Medtech future uncertain

HARARE - Zimbabwe Stock Exchange (ZSE)-listed pharmaceuticals manufacturer Medtech is facing an uncertain future should a strategic transaction fail to go through this year.

The group’s chairperson, Rose Mazula, yesterday said Medtech’s future lies in the

anticipated transaction, which will see the group place about 70 percent in its medical unit with a potential investor to raise funds.

“The board has made a decision to close the business should the transaction not be concluded in 2016,” she said.

This comes as the struggling company — whose auditors have cast doubt on its ability to continue as a going concern — concluded a transaction to acquire the 40 percent non-controlling shareholders interest in Medtech Medical and Scientific from minorities to allow for the disposal of the unit.

“As such, Medtech Holdings Limited had allotted 240 130 000 ordinary shares as the purchase consideration which increases the shares in issue to 3 039 764 872 ordinary shares,” she said.

Mazula also revealed that the pharmaceutical firm was also in the process of winding down operations at its Smart Retail unit this year.

“Smart Retail posted a loss before tax of $340 027. Operations at Smart Retail are being wound down and the business will be closed in 2016,” she said.

Smart Retail, which falls under the group’s FMCG segment together with Medtech Distribution, recorded a five percent decline in segment sales.

However, margins improved in both Medtech Distribution and Smart Retail due to exchange rate gains in Medtech distribution and a lower inventory write-off in Smart Retail.

“Inventory anomalies in Smart Retail have been rectified and a stock write off of

$244 595 was made in the income statement.
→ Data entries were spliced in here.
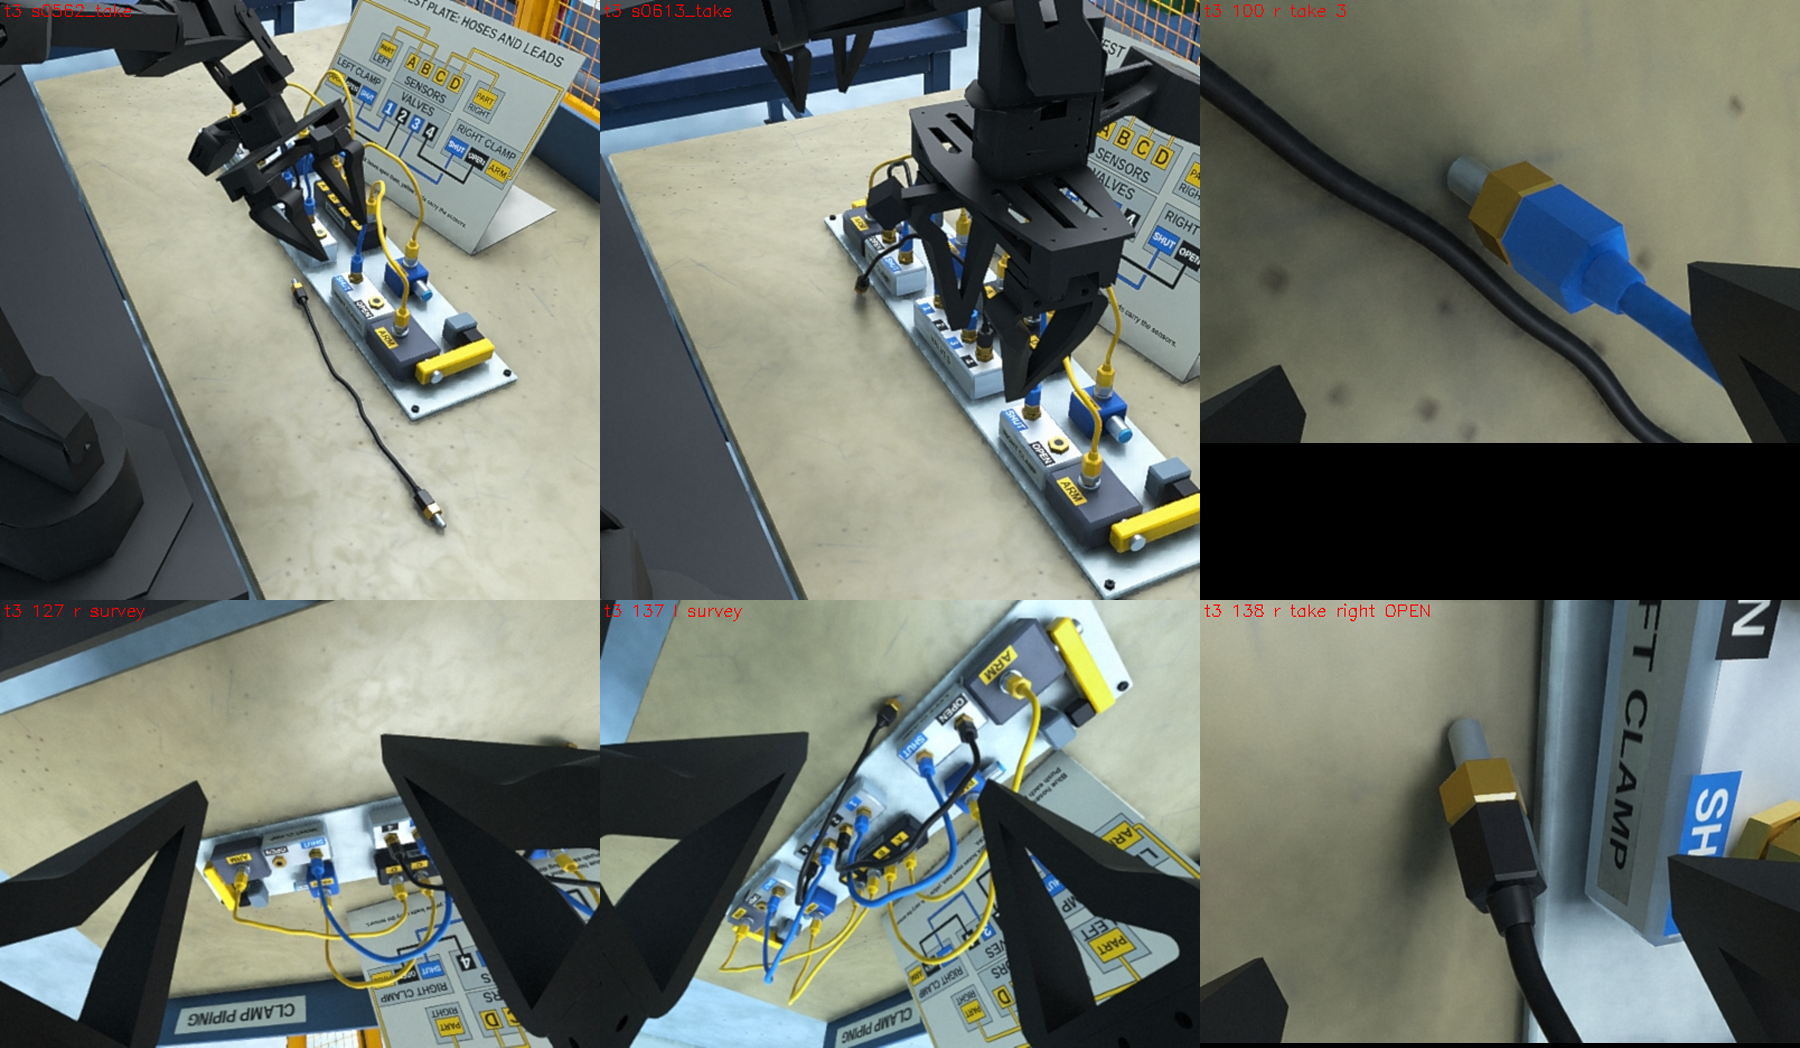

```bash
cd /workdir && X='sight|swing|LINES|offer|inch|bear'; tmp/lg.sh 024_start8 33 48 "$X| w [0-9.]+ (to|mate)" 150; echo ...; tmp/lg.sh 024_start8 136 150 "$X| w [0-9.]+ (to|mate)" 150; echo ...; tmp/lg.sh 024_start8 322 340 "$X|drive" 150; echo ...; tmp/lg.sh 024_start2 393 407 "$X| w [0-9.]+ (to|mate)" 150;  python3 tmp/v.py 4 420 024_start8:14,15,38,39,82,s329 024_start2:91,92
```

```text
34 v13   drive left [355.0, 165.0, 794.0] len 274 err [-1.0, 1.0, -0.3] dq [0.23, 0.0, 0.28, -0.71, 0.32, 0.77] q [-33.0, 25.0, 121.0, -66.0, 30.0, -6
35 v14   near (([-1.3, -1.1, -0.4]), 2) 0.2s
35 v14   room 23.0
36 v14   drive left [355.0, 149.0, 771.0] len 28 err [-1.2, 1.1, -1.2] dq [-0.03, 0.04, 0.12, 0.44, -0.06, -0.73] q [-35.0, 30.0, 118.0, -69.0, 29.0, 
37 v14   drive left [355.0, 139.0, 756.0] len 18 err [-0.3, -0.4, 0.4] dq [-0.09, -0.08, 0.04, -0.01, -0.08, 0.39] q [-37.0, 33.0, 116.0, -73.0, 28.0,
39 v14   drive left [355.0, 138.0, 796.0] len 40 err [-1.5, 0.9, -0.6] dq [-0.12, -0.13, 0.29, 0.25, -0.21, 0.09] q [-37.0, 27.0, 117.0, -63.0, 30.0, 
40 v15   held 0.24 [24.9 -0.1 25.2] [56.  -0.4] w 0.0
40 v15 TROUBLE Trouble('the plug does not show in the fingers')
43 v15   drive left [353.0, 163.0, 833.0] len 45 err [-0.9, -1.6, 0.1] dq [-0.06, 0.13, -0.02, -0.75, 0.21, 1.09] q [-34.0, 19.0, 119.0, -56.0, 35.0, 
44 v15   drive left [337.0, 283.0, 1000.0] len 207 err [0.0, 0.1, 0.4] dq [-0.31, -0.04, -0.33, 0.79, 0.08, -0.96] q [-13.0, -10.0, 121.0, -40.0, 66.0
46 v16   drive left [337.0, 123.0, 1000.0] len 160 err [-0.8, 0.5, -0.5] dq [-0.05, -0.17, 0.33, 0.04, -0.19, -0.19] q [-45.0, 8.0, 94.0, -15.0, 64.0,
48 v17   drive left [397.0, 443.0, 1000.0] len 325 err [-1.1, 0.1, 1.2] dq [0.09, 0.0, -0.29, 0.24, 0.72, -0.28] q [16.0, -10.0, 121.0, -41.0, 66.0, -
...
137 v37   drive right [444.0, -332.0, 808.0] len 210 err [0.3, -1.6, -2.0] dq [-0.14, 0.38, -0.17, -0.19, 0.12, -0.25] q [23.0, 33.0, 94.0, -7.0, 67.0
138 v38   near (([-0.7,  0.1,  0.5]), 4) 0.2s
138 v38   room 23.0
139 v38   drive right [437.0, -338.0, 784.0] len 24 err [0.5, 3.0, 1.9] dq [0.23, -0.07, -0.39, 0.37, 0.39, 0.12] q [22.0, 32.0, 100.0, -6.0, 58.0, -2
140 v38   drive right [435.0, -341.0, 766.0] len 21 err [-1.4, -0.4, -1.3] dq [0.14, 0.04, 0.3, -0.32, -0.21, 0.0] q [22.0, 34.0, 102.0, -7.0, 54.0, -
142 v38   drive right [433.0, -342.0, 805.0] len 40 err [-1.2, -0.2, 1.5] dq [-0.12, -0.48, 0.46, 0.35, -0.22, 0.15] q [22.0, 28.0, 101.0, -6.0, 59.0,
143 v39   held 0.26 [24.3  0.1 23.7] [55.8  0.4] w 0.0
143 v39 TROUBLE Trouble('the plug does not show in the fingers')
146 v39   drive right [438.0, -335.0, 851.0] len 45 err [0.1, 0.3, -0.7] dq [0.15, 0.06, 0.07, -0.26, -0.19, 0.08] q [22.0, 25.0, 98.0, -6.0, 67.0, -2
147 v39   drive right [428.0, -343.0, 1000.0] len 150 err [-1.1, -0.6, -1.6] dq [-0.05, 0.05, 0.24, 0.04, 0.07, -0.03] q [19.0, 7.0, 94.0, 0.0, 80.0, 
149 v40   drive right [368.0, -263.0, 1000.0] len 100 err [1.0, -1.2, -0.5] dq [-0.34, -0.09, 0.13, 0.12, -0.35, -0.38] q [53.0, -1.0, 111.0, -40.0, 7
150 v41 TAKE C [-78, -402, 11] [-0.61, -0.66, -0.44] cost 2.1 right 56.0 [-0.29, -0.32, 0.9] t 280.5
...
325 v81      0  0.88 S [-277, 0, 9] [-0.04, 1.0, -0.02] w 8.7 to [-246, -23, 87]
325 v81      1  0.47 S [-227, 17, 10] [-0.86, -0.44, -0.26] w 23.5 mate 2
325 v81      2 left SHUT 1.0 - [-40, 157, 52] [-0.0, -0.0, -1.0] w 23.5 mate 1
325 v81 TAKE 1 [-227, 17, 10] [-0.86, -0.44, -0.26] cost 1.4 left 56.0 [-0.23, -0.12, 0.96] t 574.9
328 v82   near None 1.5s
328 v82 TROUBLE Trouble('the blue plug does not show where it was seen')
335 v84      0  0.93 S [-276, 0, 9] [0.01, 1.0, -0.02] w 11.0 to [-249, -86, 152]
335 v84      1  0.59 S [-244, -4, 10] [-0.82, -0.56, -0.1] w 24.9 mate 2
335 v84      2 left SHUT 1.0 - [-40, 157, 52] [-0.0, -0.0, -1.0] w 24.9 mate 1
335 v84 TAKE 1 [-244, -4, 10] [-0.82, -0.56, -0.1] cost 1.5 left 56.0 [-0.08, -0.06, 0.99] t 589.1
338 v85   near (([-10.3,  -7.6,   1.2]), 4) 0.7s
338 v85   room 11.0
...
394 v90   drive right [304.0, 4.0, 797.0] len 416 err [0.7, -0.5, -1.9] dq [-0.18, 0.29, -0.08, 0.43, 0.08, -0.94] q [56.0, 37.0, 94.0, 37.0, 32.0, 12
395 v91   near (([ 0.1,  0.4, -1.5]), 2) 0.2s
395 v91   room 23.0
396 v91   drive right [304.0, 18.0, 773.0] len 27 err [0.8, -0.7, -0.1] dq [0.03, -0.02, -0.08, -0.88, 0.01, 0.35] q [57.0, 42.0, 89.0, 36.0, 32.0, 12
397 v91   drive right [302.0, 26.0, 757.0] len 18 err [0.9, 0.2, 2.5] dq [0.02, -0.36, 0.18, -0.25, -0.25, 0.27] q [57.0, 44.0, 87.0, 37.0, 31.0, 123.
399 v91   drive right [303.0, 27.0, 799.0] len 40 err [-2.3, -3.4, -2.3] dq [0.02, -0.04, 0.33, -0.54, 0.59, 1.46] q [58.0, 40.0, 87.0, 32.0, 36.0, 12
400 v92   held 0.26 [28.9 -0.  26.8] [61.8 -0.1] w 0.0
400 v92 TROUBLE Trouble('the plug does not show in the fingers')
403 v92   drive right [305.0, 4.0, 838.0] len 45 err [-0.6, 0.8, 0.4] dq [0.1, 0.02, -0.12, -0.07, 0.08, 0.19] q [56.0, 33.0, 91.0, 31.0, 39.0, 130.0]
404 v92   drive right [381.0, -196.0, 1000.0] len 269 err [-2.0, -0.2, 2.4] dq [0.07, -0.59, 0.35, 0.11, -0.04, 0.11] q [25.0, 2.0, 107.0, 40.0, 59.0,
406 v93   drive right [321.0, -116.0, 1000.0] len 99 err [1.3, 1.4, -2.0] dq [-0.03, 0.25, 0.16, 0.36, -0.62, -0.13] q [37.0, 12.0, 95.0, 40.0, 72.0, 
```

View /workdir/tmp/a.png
The cumulative provisions for stock write-offs in Smart Retail of $589 922 have been reversed in the current year,” she said.

Medtech Distribution managed to post a profit before tax of $710 655 while the medical segment includes MMS and

Education and Laboratory Services Division including Laboratory Services did not perform well.

“Segment sales declined 15 percent mainly due the fact that the business is undercapitalised and has suffered slow debtor repayments. The medical segment posted a loss before tax,” she said.

Mazula said while the economic environment had remained challenging, the pharmaceuticals concern managed to record a profit before tax of $476 914 for the 12 months to December 2015 compared to loss before tax in prior period.